Located at an existing Givaudan facility in the city-state, the Protein Innovation Centre is staffed by experts from both companies and will host startups, food processing companies, and academic research teams from across the Asia-Pacific region in order to co-develop plant-based protein products.
Geneva-based Givaudan has been producing flavorings, fragrances, and active ingredients for the food and cosmetic industries since 1895. Its Uzwil-based compatriot Bühler has been going since 1860, manufacturing equipment for food processing and production plants.
The latter has kitted out the Protein Innovation Centre with a pilot-scale wet and dry extruder, which will allow tenants to transform base protein ingredients into meat-like textures. The center’s wet extrusion technology “delivers a fibrous structure more akin to muscle, and higher protein content, as compared with dry extruded products,” the two partners said in a statement.
“By bringing flavor solutions that are vegetarian, vegan, plant-based, and natural, as well as technologies such as wet extrusion to Singapore and the region, we are helping to make plant-based foods more delicious, authentic, and accessible to business and consumers,” said Givaudan Taste & Wellbeing Asia-Pacific president Monila Kothari.

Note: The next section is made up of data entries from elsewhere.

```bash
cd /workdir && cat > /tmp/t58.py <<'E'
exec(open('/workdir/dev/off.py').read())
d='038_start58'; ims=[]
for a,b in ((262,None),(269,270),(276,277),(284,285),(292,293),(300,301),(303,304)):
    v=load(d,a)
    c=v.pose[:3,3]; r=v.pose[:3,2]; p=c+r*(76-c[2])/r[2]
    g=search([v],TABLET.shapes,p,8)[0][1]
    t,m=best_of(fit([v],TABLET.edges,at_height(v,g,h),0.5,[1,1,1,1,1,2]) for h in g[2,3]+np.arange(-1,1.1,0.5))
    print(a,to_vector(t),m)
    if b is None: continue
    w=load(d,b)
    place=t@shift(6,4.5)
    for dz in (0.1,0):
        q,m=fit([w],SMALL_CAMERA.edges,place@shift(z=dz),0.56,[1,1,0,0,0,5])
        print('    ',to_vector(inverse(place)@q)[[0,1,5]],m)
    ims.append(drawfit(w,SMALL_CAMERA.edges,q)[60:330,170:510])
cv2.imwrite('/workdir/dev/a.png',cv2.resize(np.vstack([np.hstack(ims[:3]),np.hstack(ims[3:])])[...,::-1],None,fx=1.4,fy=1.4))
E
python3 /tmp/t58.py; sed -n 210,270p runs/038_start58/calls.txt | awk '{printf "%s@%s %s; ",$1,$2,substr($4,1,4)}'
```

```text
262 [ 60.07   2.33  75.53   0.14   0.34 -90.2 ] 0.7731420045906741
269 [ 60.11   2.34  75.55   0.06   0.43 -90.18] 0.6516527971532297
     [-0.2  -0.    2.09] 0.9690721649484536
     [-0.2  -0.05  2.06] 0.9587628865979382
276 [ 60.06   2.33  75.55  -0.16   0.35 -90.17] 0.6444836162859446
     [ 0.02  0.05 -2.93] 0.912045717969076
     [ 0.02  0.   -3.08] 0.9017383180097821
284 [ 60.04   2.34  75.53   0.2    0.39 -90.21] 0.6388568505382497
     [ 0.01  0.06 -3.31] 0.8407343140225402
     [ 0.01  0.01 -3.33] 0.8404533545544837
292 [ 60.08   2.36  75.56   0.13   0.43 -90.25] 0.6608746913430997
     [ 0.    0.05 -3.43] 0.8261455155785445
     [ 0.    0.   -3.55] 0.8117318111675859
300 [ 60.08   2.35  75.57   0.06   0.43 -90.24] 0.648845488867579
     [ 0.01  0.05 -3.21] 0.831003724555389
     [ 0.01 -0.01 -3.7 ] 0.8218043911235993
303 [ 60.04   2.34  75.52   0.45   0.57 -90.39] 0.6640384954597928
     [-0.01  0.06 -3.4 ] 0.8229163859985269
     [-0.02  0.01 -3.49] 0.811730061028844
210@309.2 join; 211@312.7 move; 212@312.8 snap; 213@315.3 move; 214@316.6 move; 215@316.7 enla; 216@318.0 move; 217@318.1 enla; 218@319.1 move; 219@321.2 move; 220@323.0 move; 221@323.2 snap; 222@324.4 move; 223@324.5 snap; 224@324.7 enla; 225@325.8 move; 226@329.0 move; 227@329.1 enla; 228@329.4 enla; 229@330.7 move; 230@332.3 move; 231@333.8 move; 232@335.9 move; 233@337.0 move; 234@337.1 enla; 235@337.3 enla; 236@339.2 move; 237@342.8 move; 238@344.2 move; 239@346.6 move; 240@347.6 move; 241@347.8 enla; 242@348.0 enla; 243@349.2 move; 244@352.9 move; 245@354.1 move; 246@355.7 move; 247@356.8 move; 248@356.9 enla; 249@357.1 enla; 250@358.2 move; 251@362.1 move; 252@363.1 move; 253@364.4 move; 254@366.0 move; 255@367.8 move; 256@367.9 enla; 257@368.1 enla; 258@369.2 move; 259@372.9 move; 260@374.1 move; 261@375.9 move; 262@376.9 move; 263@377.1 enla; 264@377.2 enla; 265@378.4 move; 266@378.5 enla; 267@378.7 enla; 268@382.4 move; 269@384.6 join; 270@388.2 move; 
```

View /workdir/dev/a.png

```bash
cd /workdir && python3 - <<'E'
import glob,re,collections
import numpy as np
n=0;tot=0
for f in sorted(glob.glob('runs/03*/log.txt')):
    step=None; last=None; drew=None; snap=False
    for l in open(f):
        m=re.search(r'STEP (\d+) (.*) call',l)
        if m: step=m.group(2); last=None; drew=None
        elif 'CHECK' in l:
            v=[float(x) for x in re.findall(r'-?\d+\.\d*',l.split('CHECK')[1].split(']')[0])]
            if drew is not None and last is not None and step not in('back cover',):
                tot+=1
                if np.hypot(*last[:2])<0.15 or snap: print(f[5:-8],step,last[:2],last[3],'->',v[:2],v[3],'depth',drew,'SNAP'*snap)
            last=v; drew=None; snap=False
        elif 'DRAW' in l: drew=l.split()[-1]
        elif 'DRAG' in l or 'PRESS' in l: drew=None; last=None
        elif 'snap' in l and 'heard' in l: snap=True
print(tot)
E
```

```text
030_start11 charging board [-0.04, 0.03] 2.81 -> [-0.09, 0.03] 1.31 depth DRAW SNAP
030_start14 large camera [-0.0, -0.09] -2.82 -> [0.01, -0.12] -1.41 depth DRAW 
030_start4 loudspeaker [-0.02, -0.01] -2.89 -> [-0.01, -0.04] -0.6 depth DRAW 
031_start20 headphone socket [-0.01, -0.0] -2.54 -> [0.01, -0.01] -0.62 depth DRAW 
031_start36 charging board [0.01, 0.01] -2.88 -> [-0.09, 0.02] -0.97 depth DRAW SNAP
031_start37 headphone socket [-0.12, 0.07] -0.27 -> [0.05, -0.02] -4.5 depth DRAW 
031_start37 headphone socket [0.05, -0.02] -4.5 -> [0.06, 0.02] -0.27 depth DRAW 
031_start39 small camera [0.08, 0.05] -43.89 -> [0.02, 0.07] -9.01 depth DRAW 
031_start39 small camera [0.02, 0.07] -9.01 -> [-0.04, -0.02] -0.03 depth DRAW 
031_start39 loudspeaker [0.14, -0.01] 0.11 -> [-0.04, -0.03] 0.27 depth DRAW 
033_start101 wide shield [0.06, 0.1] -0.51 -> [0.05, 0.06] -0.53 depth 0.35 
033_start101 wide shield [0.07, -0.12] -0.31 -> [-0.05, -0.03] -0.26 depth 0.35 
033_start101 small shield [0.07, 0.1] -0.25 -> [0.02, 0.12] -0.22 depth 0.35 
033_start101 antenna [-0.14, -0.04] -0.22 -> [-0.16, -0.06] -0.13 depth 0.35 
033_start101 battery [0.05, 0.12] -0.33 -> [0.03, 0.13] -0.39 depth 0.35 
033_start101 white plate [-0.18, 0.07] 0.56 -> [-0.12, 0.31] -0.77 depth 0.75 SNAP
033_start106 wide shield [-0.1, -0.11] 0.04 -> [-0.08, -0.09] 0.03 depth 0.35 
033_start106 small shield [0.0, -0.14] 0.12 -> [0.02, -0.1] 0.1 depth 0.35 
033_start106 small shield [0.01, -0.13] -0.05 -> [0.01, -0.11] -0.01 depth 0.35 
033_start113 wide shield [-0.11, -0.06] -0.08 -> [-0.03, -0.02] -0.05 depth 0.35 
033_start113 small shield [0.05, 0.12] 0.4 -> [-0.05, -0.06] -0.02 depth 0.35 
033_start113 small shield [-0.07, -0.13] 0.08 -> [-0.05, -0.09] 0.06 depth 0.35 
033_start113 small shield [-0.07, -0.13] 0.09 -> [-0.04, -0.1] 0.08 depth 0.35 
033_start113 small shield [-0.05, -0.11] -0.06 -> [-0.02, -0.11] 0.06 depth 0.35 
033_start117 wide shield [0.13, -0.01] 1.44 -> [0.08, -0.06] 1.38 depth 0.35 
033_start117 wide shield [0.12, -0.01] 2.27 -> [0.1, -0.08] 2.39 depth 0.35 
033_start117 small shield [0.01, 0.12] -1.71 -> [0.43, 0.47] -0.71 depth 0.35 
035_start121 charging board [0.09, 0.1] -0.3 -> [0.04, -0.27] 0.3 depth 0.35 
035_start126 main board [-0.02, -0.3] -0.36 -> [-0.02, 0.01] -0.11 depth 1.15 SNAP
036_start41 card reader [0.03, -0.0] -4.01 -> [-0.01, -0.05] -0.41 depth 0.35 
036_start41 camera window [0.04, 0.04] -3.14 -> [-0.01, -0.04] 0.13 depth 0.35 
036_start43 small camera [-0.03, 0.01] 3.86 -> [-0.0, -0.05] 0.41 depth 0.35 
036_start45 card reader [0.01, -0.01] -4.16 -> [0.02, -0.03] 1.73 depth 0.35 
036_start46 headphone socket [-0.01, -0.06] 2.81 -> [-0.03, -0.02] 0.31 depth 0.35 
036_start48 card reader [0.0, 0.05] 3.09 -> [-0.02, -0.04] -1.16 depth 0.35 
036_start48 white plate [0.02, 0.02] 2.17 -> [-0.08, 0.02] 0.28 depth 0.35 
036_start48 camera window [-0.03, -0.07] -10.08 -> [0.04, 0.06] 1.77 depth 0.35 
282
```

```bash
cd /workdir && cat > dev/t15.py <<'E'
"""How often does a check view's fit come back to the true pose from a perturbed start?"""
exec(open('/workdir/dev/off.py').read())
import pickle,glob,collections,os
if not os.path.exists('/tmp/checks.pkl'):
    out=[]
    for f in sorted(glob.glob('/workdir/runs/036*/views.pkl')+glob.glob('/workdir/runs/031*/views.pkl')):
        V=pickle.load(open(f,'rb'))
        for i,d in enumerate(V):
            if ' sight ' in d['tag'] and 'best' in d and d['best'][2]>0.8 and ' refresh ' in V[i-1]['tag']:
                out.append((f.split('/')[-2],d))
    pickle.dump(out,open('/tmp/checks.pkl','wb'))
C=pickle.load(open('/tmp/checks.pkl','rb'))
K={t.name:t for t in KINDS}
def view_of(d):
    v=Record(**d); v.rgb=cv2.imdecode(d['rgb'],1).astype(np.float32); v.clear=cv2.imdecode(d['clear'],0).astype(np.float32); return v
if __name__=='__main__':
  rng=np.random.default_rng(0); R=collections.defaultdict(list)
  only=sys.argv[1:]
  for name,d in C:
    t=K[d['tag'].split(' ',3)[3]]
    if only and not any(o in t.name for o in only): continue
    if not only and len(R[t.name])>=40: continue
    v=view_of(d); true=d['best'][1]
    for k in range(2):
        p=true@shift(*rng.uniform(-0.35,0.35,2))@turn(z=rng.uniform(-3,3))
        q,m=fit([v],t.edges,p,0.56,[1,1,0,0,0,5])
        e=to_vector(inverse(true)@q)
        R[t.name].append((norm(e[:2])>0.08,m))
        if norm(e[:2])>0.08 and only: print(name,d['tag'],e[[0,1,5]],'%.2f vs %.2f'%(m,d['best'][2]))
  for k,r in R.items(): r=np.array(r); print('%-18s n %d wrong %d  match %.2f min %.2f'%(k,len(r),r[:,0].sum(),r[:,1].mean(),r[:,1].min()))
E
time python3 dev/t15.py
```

“Through the Protein Innovation Centre, we aim to create an ecosystem that supports startups and food businesses in an environment of co-creation. The Centre will provide them access to the expertise, networks, and technology required to create authentic plant-based protein alternatives that meet consumer needs and expectations,” she added.
The facility – which will initially be able to produce up to 40 kilograms of plant-based protein per hour – also features test kitchens, food storage capabilities, and a viewing area for live demonstrations and tastings.
Bühler chief technology officer Ian Roberts described Singapore as being “at the core of Southeast Asia’s vibrant food ecosystem,” adding that the new center is “a step towards achieving our vision of a collaborative and sustainable future of food.”
“The Protein Innovation Centre will not only enable the development of more plant-based protein products across Asia, it will also ensure delicious products can be scaled to the production volumes required to create a positive environmental impact on our food chains,” he said.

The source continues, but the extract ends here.